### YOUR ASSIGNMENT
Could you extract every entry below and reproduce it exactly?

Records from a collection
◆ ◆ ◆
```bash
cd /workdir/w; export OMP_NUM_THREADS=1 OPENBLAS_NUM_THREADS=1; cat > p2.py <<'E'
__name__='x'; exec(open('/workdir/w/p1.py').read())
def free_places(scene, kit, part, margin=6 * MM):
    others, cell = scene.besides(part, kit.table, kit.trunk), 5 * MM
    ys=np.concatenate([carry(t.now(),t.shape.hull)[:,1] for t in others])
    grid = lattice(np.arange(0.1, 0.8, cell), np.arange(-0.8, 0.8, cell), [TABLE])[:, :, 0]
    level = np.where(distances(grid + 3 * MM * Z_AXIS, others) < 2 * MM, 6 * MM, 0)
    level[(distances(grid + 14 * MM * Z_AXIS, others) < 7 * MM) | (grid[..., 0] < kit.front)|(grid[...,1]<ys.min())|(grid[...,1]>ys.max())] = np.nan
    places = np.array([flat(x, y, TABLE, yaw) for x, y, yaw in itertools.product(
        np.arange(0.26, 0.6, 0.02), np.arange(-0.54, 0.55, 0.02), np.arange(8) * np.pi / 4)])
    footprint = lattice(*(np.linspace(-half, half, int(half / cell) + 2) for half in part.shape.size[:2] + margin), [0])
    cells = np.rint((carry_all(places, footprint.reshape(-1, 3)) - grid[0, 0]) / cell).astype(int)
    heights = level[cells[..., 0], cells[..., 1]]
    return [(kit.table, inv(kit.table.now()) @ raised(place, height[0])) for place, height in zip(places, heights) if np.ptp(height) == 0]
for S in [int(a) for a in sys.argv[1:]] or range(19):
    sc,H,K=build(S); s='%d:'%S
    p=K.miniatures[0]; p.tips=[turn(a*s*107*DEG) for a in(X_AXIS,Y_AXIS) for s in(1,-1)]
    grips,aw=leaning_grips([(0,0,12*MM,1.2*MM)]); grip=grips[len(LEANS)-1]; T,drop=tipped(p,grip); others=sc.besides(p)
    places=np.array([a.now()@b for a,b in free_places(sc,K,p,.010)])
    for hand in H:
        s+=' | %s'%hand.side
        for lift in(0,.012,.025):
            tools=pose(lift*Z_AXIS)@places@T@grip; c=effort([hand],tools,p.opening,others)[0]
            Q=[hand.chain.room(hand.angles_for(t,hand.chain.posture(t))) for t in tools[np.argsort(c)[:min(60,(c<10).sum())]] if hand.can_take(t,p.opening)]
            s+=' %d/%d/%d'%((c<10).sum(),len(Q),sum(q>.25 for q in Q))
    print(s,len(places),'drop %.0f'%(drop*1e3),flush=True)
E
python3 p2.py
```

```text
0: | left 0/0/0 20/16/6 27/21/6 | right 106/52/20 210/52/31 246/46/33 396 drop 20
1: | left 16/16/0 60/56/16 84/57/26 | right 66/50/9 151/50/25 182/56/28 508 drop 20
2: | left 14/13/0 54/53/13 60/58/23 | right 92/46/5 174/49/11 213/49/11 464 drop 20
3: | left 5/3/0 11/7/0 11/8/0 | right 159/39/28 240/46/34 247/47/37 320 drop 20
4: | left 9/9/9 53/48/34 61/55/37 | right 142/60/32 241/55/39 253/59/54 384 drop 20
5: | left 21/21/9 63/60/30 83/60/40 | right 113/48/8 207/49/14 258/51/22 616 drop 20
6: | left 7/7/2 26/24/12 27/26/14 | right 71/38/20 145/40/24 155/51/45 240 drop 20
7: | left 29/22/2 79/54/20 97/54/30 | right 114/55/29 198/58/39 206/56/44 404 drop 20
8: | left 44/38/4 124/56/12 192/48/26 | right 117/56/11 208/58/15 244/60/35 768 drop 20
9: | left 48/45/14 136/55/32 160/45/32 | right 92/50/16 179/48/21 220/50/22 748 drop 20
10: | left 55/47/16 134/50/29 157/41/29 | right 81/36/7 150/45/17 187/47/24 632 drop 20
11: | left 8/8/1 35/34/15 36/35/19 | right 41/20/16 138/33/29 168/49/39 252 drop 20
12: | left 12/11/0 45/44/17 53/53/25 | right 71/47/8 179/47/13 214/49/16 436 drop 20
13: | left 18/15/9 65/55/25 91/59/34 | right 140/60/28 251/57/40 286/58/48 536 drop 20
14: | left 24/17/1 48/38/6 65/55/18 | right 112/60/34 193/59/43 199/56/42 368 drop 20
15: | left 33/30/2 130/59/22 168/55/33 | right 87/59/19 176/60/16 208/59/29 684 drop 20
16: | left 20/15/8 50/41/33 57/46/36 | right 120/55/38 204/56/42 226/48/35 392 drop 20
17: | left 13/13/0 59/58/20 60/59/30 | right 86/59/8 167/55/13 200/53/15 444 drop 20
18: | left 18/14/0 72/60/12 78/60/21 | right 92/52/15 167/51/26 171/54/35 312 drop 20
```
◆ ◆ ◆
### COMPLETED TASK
```bash
cd /workdir/w; export OMP_NUM_THREADS=1 OPENBLAS_NUM_THREADS=1; cat > p2.py <<'E'
__name__='x'; exec(open('/workdir/w/p1.py').read())
def free_places(scene, kit, part, margin=6 * MM):
    others, cell = scene.besides(part, kit.table, kit.trunk), 5 * MM
    ys=np.concatenate([carry(t.now(),t.shape.hull)[:,1] for t in others])
    grid = lattice(np.arange(0.1, 0.8, cell), np.arange(-0.8, 0.8, cell), [TABLE])[:, :, 0]
    level = np.where(distances(grid + 3 * MM * Z_AXIS, others) < 2 * MM, 6 * MM, 0)
    level[(distances(grid + 14 * MM * Z_AXIS, others) < 7 * MM) | (grid[..., 0] < kit.front)|(grid[...,1]<ys.min())|(grid[...,1]>ys.max())] = np.nan
    places = np.array([flat(x, y, TABLE, yaw) for x, y, yaw in itertools.product(
        np.arange(0.26, 0.6, 0.02), np.arange(-0.54, 0.55, 0.02), np.arange(8) * np.pi / 4)])
    footprint = lattice(*(np.linspace(-half, half, int(half / cell) + 2) for half in part.shape.size[:2] + margin), [0])
    cells = np.rint((carry_all(places, footprint.reshape(-1, 3)) - grid[0, 0]) / cell).astype(int)
    heights = level[cells[..., 0], cells[..., 1]]
    return [(kit.table, inv(kit.table.now()) @ raised(place, height[0])) for place, height in zip(places, heights) if np.ptp(height) == 0]
for S in [int(a) for a in sys.argv[1:]] or range(19):
    sc,H,K=build(S); s='%d:'%S
    p=K.miniatures[0]; p.tips=[turn(a*s*107*DEG) for a in(X_AXIS,Y_AXIS) for s in(1,-1)]
    grips,aw=leaning_grips([(0,0,12*MM,1.2*MM)]); grip=grips[len(LEANS)-1]; T,drop=tipped(p,grip); others=sc.besides(p)
    places=np.array([a.now()@b for a,b in free_places(sc,K,p,.010)])
    for hand in H:
        s+=' | %s'%hand.side
        for lift in(0,.012,.025):
            tools=pose(lift*Z_AXIS)@places@T@grip; c=effort([hand],tools,p.opening,others)[0]
            Q=[hand.chain.room(hand.angles_for(t,hand.chain.posture(t))) for t in tools[np.argsort(c)[:min(60,(c<10).sum())]] if hand.can_take(t,p.opening)]
            s+=' %d/%d/%d'%((c<10).sum(),len(Q),sum(q>.25 for q in Q))
    print(s,len(places),'drop %.0f'%(drop*1e3),flush=True)
E
python3 p2.py
```

```text
0: | left 0/0/0 20/16/6 27/21/6 | right 106/52/20 210/52/31 246/46/33 396 drop 20
1: | left 16/16/0 60/56/16 84/57/26 | right 66/50/9 151/50/25 182/56/28 508 drop 20
2: | left 14/13/0 54/53/13 60/58/23 | right 92/46/5 174/49/11 213/49/11 464 drop 20
3: | left 5/3/0 11/7/0 11/8/0 | right 159/39/28 240/46/34 247/47/37 320 drop 20
4: | left 9/9/9 53/48/34 61/55/37 | right 142/60/32 241/55/39 253/59/54 384 drop 20
5: | left 21/21/9 63/60/30 83/60/40 | right 113/48/8 207/49/14 258/51/22 616 drop 20
6: | left 7/7/2 26/24/12 27/26/14 | right 71/38/20 145/40/24 155/51/45 240 drop 20
7: | left 29/22/2 79/54/20 97/54/30 | right 114/55/29 198/58/39 206/56/44 404 drop 20
8: | left 44/38/4 124/56/12 192/48/26 | right 117/56/11 208/58/15 244/60/35 768 drop 20
9: | left 48/45/14 136/55/32 160/45/32 | right 92/50/16 179/48/21 220/50/22 748 drop 20
10: | left 55/47/16 134/50/29 157/41/29 | right 81/36/7 150/45/17 187/47/24 632 drop 20
11: | left 8/8/1 35/34/15 36/35/19 | right 41/20/16 138/33/29 168/49/39 252 drop 20
12: | left 12/11/0 45/44/17 53/53/25 | right 71/47/8 179/47/13 214/49/16 436 drop 20
13: | left 18/15/9 65/55/25 91/59/34 | right 140/60/28 251/57/40 286/58/48 536 drop 20
14: | left 24/17/1 48/38/6 65/55/18 | right 112/60/34 193/59/43 199/56/42 368 drop 20
15: | left 33/30/2 130/59/22 168/55/33 | right 87/59/19 176/60/16 208/59/29 684 drop 20
16: | left 20/15/8 50/41/33 57/46/36 | right 120/55/38 204/56/42 226/48/35 392 drop 20
17: | left 13/13/0 59/58/20 60/59/30 | right 86/59/8 167/55/13 200/53/15 444 drop 20
18: | left 18/14/0 72/60/12 78/60/21 | right 92/52/15 167/51/26 171/54/35 312 drop 20
```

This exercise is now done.